Secara psikis dan fisik, Pemilu 2019 memang melelahkan. Dari fikiran yang begitu riuh dan jengah dengan tagar copras-capres di sosial media. Sampai dampak langsung teknis Pemilu 2019 dengan 5 kotak yang melelahkan sampai memakan korban jiwa.
Fikiran kita sudah begitu jumud dengan banyak tagar. Bahkan sebelum Pemilu dihelat di akhir 2018. Banyak sekali tenaga, uang, dan emosi yang dihabiskan untuk menangkal hoaks dan ujaran kebencian selama Pemilu 2019 berlangsung.
Setiap kubu begitu getol dan militaan memainkan setiap isu yag bersinggungan dengan Capresnya. Mulai dari hoaks 7 kontainer surat suara tercoblos. Sampai isu propaganda Rusia yang hanya asumsi belaka.Â
Isu-isu yang menghabiskan banyak energi, waktu, dan kuota kita di sosial media. Yang pada akhirnya hanya menjadi posting viral yang hikmahnya pun semaya mediumnya.
Hoaks operasi plastik Ratna Sarumpaet (RS) yang didramatisir menjadi pengeroyokan pun menyerap banyak perhatian. Walau awalnya, kubu Prabowo mem-framing isu ini guna meragukan kinerja Kepolisian dibawah pemerintah Jokowi. Namun pengakuan RS sendiri pada akhirnya mengejutkan banyak pihak. Lalu pihak yang mem-framing pun mulai cuci tangan.
Bahkan sampai usai hari pencoblosan 17 April lalu. Linimasa sosmed masih penuh dengan tagar copras-capres. Seolah tidak ada hal lain yang penting dan berfaedah di linimasa. Tercipta banalitas yang ironisnya dinikmati beberapa orang yang terjebak dalam konsep tribalisme digital.
Ribuan akun asli dan akun bot begitu kuasa membuat posting trending. Dengan prinsip kebenaran personal ini pun difortifikasi algoritma filter bubble. Kekukuhan keyakinan dalam kelompok pada akhirnya menumbuhkan aktfitas militansi digital yang begitu gandrung.

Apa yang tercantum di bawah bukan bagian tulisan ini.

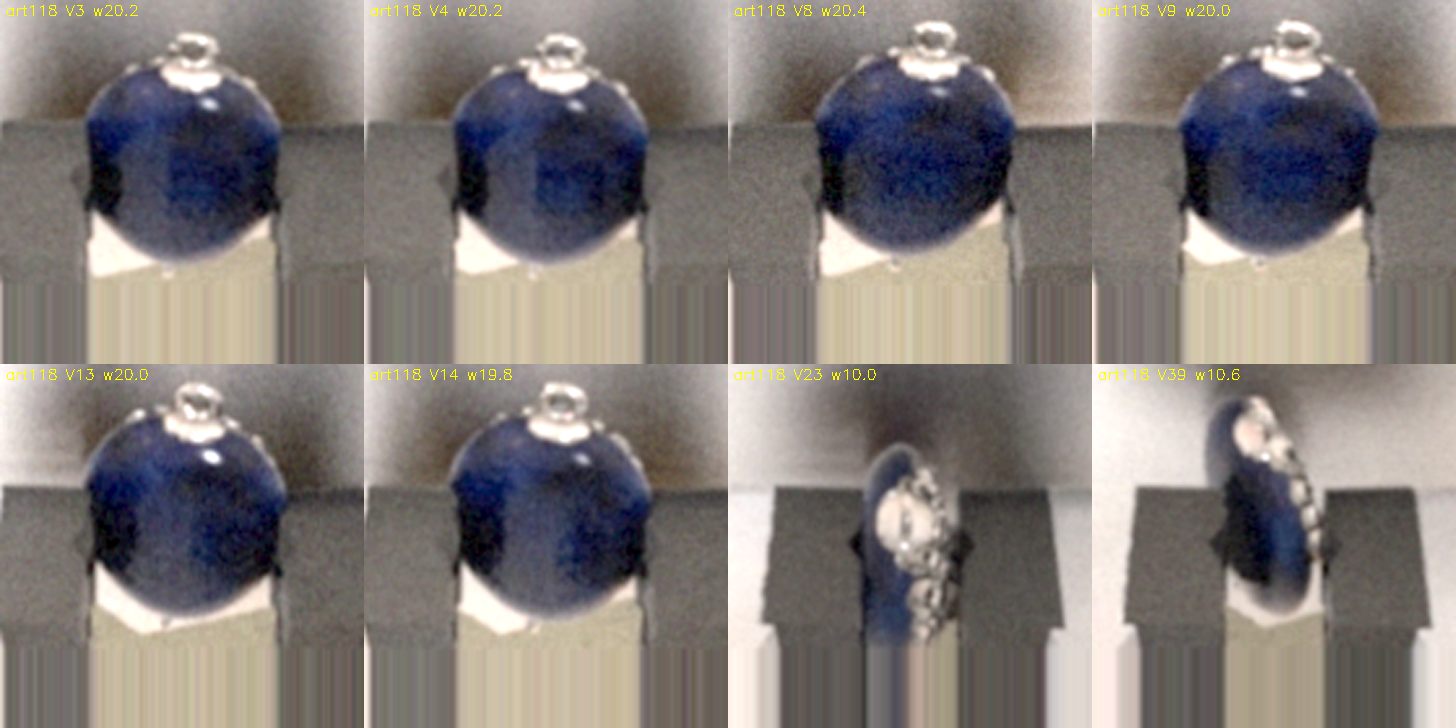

Maka tak heran frekuensi dan jumlah hoaks dan ujaran kebencian begitu masif menyoal Capres kali ini. Entah itu rumor via grup WhatsApp sampai ceramah keagamaan yang diselipi pesan politis. Semua cara dilakukan agar mengangkat citra Capres. Â
Fikiran kita sejatinya sudah cukup jengah akan hal ini. Saat konektivitas sosmed pada akhirnya mengurung kita dengan kepopuleran polarisasi politik. Namun tidak bagi pihak yang mencari keuntungan finansial dari keriuhan tanpa faedah trending copras-capres ini.
Pada spektrum kelelahan Pemilu 2019 yaitu lelahnya fisik. Dimulai dari asumsi penghematan biaya petugas Pemilu sampai 50%. Yang terjadi dari asumsi ini adalah 14 petugas TPS meninggal dunia, 74 petugas mengalami kecelakaan, dan 85 lainnya dirawat inap. (Data dari Tweet Bawaslu dibawah)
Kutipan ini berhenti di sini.